El especialista precisó que ese deterioro puede alcanzar distintos aspectos de la vida. Abarca "lo físico, lo cognitivo, lo emocional, de todo tipo, y está evaluado y medido".

La convivencia entre generaciones

Frente a ese riesgo, De Rosa Alabaster señaló que el contacto con personas más jóvenes puede funcionar como una respuesta frente al deterioro asociado con la soledad.

El especialista destacó que la interacción entre generaciones es una práctica extendida en Japón y en culturas más tradicionales. "Es una práctica común en Japón, en culturas o grupos más tradicionales, pero quizás más antiguos, en que se respeta la interacción entre las diferentes generaciones, y eso es saludable", indicó.

La convivencia y el contacto intergeneracional pueden producir efectos diferentes en cada grupo etario. "Los jóvenes tienen una especie de proyección de su propio camino, y lo ven en el otro. En cuanto a los adultos, están permitidos a legar algo, y que entienden que no se van con las manos vacías", agregó.

En esa mirada, la relación entre generaciones no solo permite transmitir experiencias. También construye una percepción de continuidad y pertenencia, en la que los jóvenes encuentran referencias y los mayores pueden reconocer el valor de aquello que tienen para ofrecer.

"Añadir vida a los años"

La Organización Panamericana de la Salud resume esta perspectiva con una consigna: "Añadir vida a los años", dentro de la agenda de la Década del Envejecimiento Saludable en las Américas 2021-2030.

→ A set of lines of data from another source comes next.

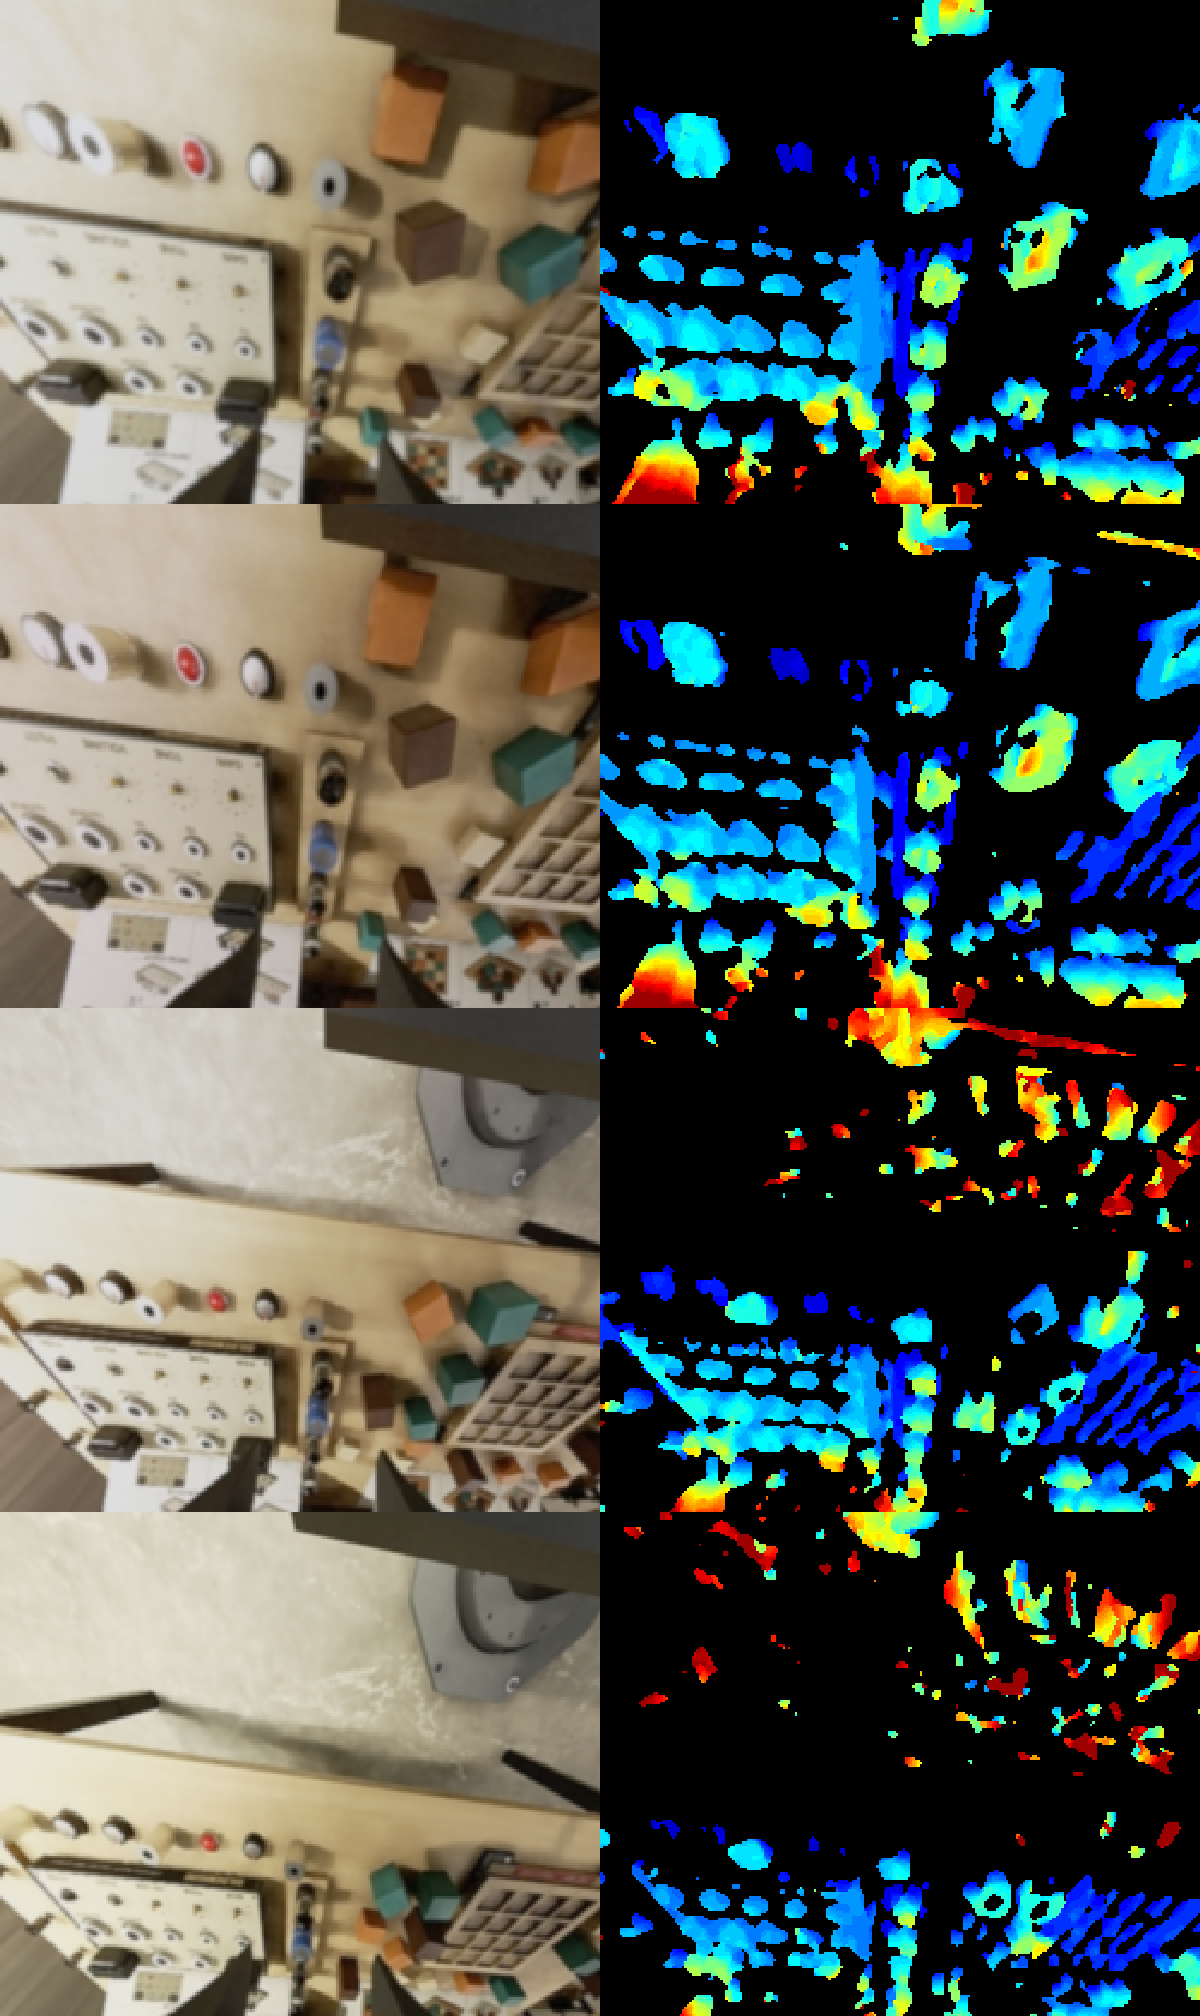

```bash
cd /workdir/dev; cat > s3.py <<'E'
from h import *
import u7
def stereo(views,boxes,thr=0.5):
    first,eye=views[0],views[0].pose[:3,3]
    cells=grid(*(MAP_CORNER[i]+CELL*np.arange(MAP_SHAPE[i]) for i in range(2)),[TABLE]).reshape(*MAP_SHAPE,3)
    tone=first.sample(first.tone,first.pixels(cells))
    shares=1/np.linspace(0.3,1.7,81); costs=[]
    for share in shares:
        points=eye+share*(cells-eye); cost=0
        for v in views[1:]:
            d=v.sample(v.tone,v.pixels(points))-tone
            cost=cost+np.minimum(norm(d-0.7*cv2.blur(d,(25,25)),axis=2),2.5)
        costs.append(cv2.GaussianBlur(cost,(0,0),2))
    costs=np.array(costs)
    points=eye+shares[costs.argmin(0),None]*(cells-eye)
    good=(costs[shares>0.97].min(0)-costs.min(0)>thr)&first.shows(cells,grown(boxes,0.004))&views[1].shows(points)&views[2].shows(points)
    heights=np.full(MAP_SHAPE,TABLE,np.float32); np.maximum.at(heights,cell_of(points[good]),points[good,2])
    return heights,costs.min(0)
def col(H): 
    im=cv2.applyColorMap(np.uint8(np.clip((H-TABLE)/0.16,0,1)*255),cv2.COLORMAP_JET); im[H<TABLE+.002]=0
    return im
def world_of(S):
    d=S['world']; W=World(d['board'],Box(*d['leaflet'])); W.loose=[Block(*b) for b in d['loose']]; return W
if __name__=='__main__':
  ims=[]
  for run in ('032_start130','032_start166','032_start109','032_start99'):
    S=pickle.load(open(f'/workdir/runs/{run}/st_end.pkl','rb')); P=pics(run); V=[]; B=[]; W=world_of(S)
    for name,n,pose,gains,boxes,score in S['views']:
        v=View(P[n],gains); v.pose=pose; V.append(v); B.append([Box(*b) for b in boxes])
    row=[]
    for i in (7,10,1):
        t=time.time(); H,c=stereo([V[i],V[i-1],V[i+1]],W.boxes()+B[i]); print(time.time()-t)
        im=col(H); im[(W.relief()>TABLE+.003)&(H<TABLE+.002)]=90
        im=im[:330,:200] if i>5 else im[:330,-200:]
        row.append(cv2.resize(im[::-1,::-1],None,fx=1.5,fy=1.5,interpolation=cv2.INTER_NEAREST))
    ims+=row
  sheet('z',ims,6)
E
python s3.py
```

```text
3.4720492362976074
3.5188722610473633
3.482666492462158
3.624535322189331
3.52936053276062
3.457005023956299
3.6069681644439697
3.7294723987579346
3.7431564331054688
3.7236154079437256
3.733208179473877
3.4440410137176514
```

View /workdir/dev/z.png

La idea atraviesa el debate sobre la abuelidad y el envejecimiento: no se trata únicamente de sumar años de vida, sino de generar las condiciones para vivirlos con vínculos, autonomía y reconocimiento. El Día de los Abuelos encuentra así una dimensión que excede el homenaje familiar. La fecha invita a reconocer el valor del intercambio entre generaciones, pero también a revisar las expectativas que recaen sobre las personas mayores.

La abuelidad puede ser una etapa de compañía, disfrute y transmisión. Puede ofrecer a los nietos referentes afectivos, historia familiar y pertenencia, y a los abuelos energía, sentido y la posibilidad de compartir su experiencia.

Pero ese vínculo no debería convertirse en una obligación que borre la vida propia. La persona mayor también tiene derecho a estudiar, viajar, emprender, participar, construir nuevas redes, cuidar su salud y sostener sus propios proyectos.

En ese equilibrio se encuentra uno de los principales desafíos del envejecimiento saludable: compartir sin quedar atrapado, cuidar sin perder autonomía y transmitir sin dejar de vivir la propia vida.